In a word, she had a refined mind, and although she treated her women as friends, yet she very frequently used to say that “she and they were not made of the same stuff.”
Sometimes during the week, she would hire a carriage and take some of her girls into the country, where they used to enjoy themselves on the grass by the side of the little river. They were like a lot of girls let out from a school, and used to run races, and play childish games. They had a cold dinner on the grass, and drank cider, and went home at night with a delicious feeling of fatigue, and in the carriage they kissed Madame as their kind mother, who was full of goodness and complaisance.
The house had two entrances. At the corner there was a sort of low café, which sailors and the lower orders frequented at night, and she had two girls whose special duty it was to attend to that part of the business. With the assistance of the waiter, whose name was Frederic, and who was a short, light-haired, beardless fellow, as strong as a horse, they set the half bottles of wine and the jugs of beer on the shaky marble tables, and then, sitting astride on the customer’s knees, they urged them to drink.

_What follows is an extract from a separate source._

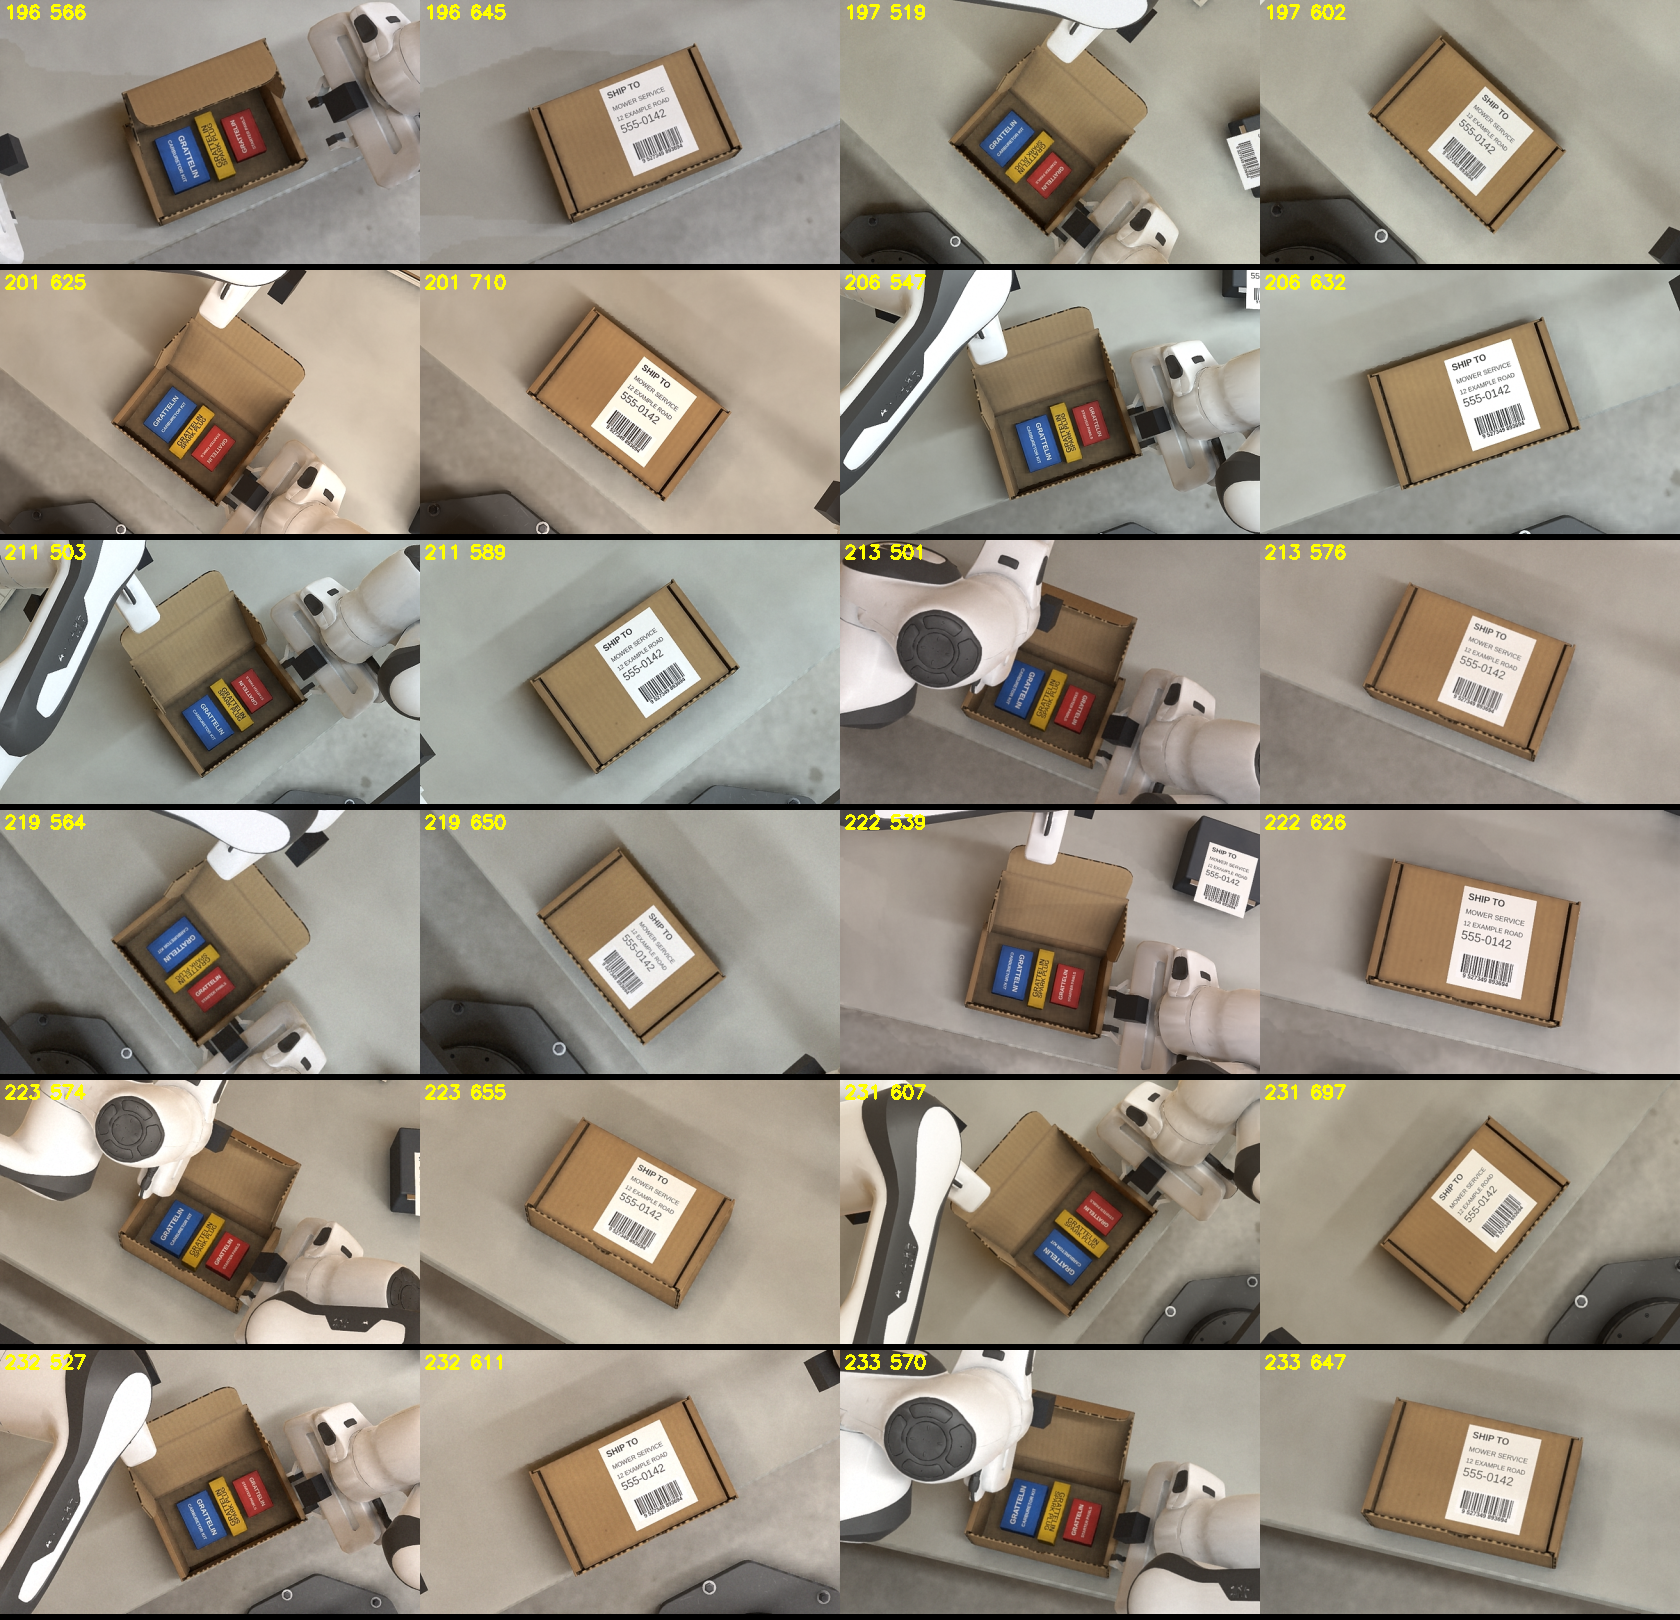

The three other girls (there were only five of them), formed a kind of aristocracy, and were reserved for the company on the first floor, unless they were wanted downstairs, and there was nobody on the first floor. The saloon of Jupiter, where the tradesmen used to meet, was papered in blue, and embellished with a large drawing representing Leda stretched out under the swan. That room was reached by a winding staircase, which ended at a narrow door opening onto the street, and above it, all night long a little lamp burned, behind wire bars, such as one still sees in some towns, at the foot of some shrine of a saint.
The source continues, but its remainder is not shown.